Approved Changes

Approved Changes are formally authorized adjustments to scope, requirements, or plans that result from an accepted change request. They permit updates to the Product Backlog, release and sprint plans, and related artifacts, and are communicated to all impacted stakeholders for implementation.

Key Points

  • Approved Changes are the authorized outcomes of evaluated change requests.
  • They are recorded, traceable decisions that modify backlog items, plans, or constraints.
  • They are created by the Product Owner or a designated change authority after impact analysis.
  • They feed into backlog refinement, prioritization, and release or sprint planning.
  • Mid-sprint, they are applied only if they do not jeopardize the Sprint Goal or if scope is swapped.
  • They must be communicated, scheduled, and verified through updated acceptance criteria.

Purpose

Approved Changes ensure that modifications to product scope or delivery approach are intentional, value-driven, and synchronized across the Scrum Team and stakeholders. They provide a lightweight, auditable mechanism to align evolving needs with the Product Vision and roadmap.

They also act as inputs to adjust the Product Backlog and plans without introducing uncontrolled scope creep.

Key Terms & Clauses

  • Change Request: A proposed alteration to scope, requirements, quality, timing, or constraints.
  • Change Authority: Usually the Product Owner; may include a change control board in governed environments.
  • Impact Assessment: Analysis of value, effort, risk, cost, dependencies, and schedule impact.
  • Traceability: Linking the approved change to affected epics, user stories, tests, and releases.
  • Acceptance Criteria: Updated criteria to validate the outcome of the approved change.
  • Sprint Goal Protection: Guardrail that discourages mid-sprint changes unless scope is negotiated.

How to Develop/Evaluate

  • Capture the change request in a change log or backlog note with clear rationale and expected benefits.
  • Perform impact analysis on value, effort, risk, dependencies, compliance, and delivery dates.
  • Consult stakeholders and the Scrum Team for sizing and feasibility; timebox the assessment.
  • Decide approval via the Product Owner or designated governance body; record decision and rationale.
  • Translate the approved change into updated or new backlog items, refined acceptance criteria, and plan adjustments.
  • Communicate the decision and next steps to the team and affected stakeholders.

How to Use

For product-level changes, update the Product Backlog: create or refine user stories, re-estimate, and reprioritize. If the change affects the current sprint, the Product Owner may negotiate a swap of equal effort items with the Development Team to preserve the Sprint Goal; otherwise, schedule it for a future sprint.

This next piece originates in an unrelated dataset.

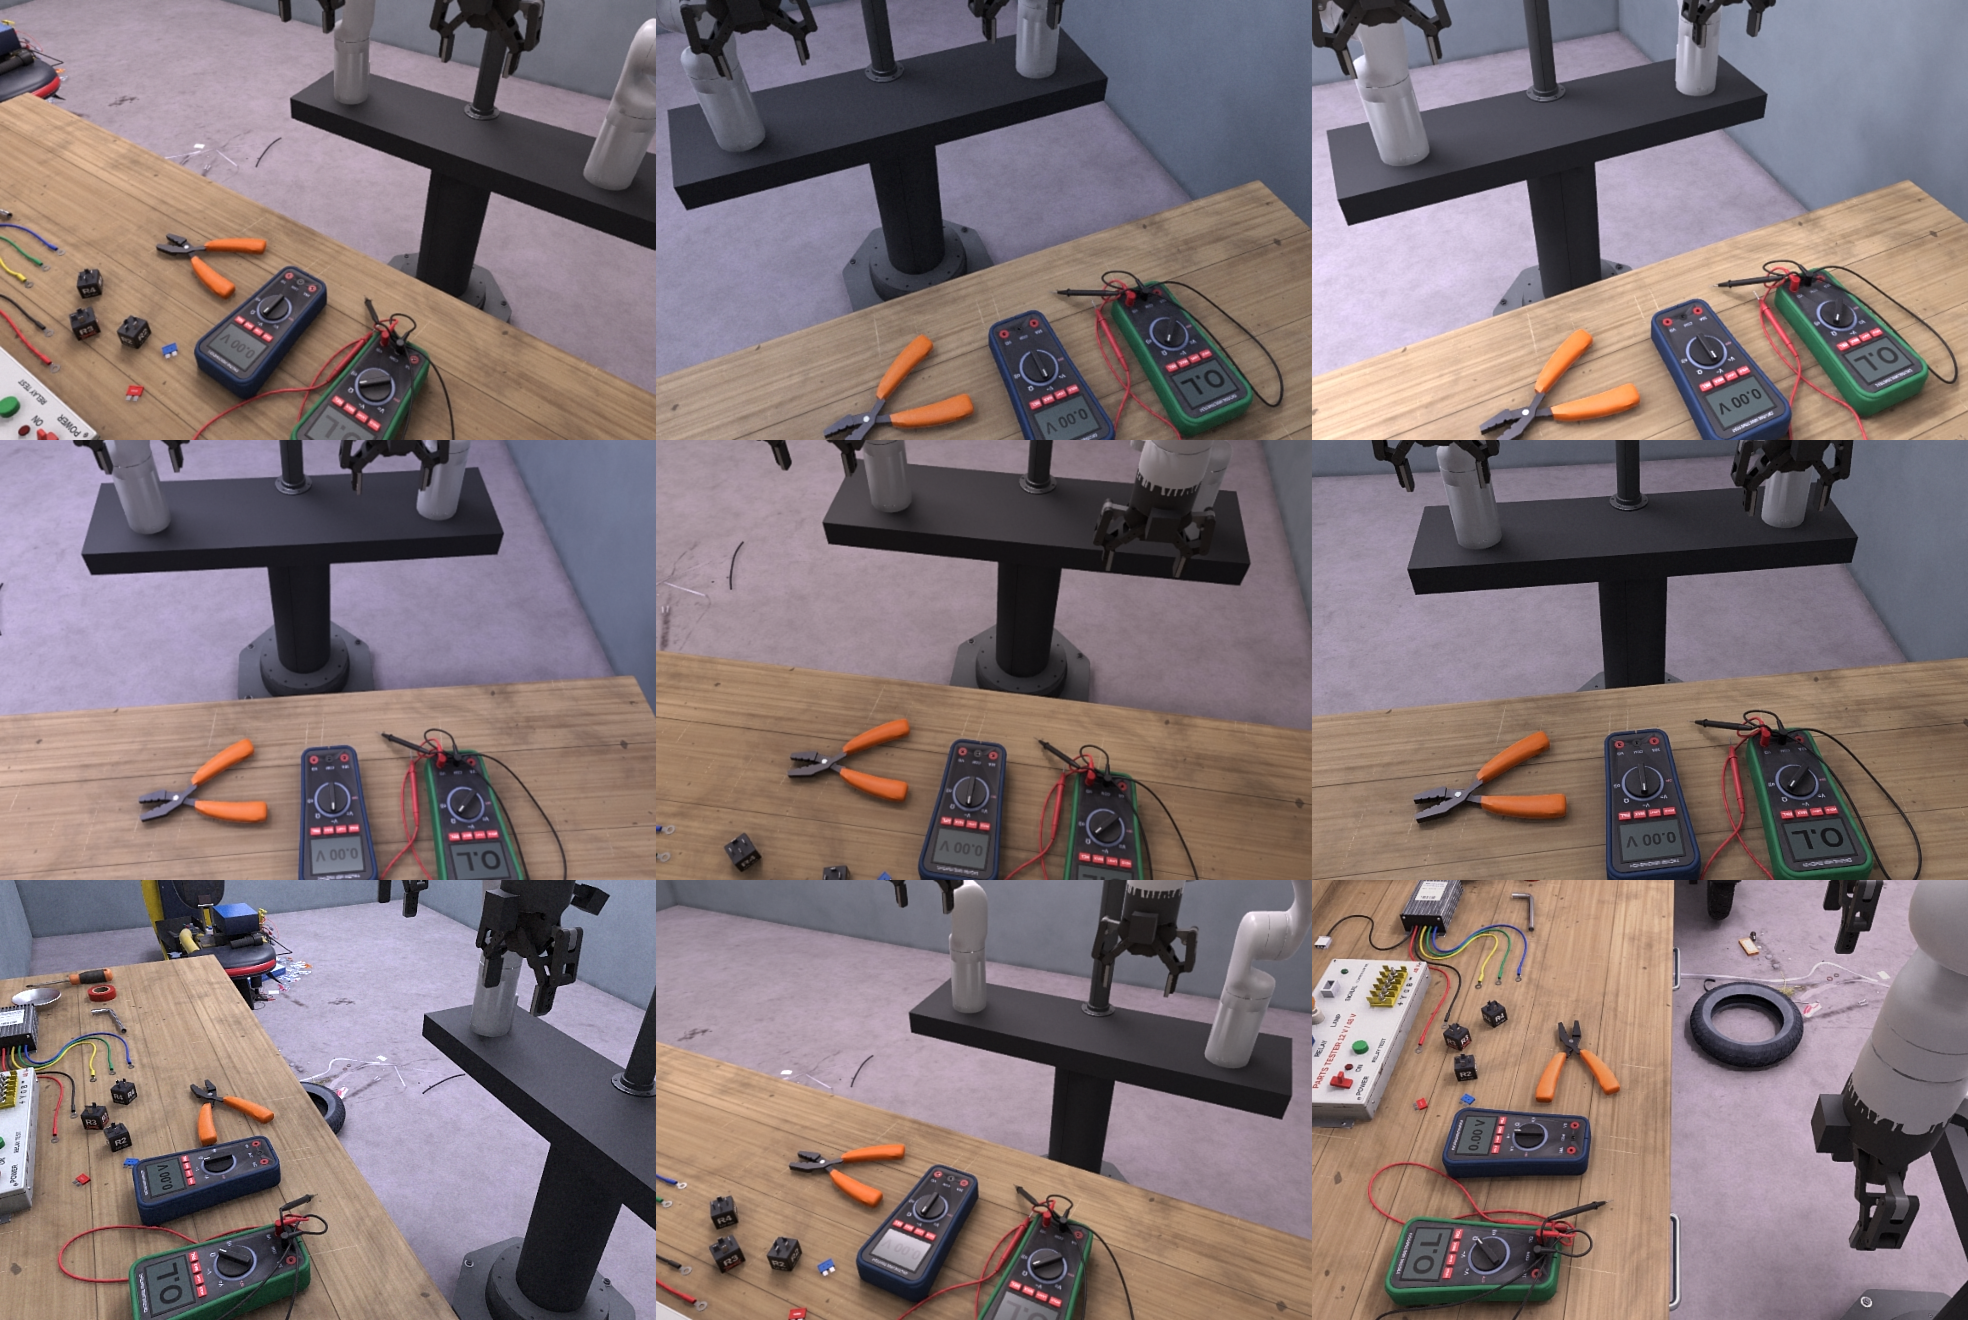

Update release plans, dependencies, and Definition of Done if needed. Ensure test cases reflect new acceptance criteria and verify completion during the Sprint Review.

Example Snippet

A stakeholder requests stronger authentication. After impact analysis, the Product Owner approves the change. A new user story for two-factor authentication is added, sized, and placed high in the Product Backlog. The current sprint is not disrupted; the item is planned into the next sprint, and related acceptance criteria and test cases are created.

Risks & Tips

  • Risk: Undermining the Sprint Goal with mid-sprint scope churn. Tip: Only swap scope if effort is equivalent and the team agrees.
  • Risk: Incomplete impact analysis leading to hidden dependencies. Tip: Involve technical leads and check integration points.
  • Risk: Decision opacity causing rework. Tip: Record rationale, date, and owner for every approved change.
  • Risk: Delayed approvals slowing value delivery. Tip: Timebox evaluation and empower the Product Owner as change authority.
  • Risk: Documentation gaps in tests and DoD. Tip: Update acceptance criteria, test cases, and definition of done immediately.

PMP/SCRUM Example Question

A change request is approved to add new reporting fields. What should the Product Owner do next?

  1. Direct the team to start coding the change immediately within the current sprint.
  2. Update the Product Backlog with refined user stories and acceptance criteria, then reprioritize for planning.
  3. Ask the Scrum Master to revise the Sprint Goal to include the change.
  4. Create a detailed Gantt chart to reflect the new scope.

Correct Answer: B — Update the Product Backlog with refined user stories and acceptance criteria, then reprioritize for planning.

Explanation: Approved Changes are incorporated by updating and prioritizing the Product Backlog and planning accordingly. The team should not disrupt the current sprint unless an agreed scope swap preserves the Sprint Goal.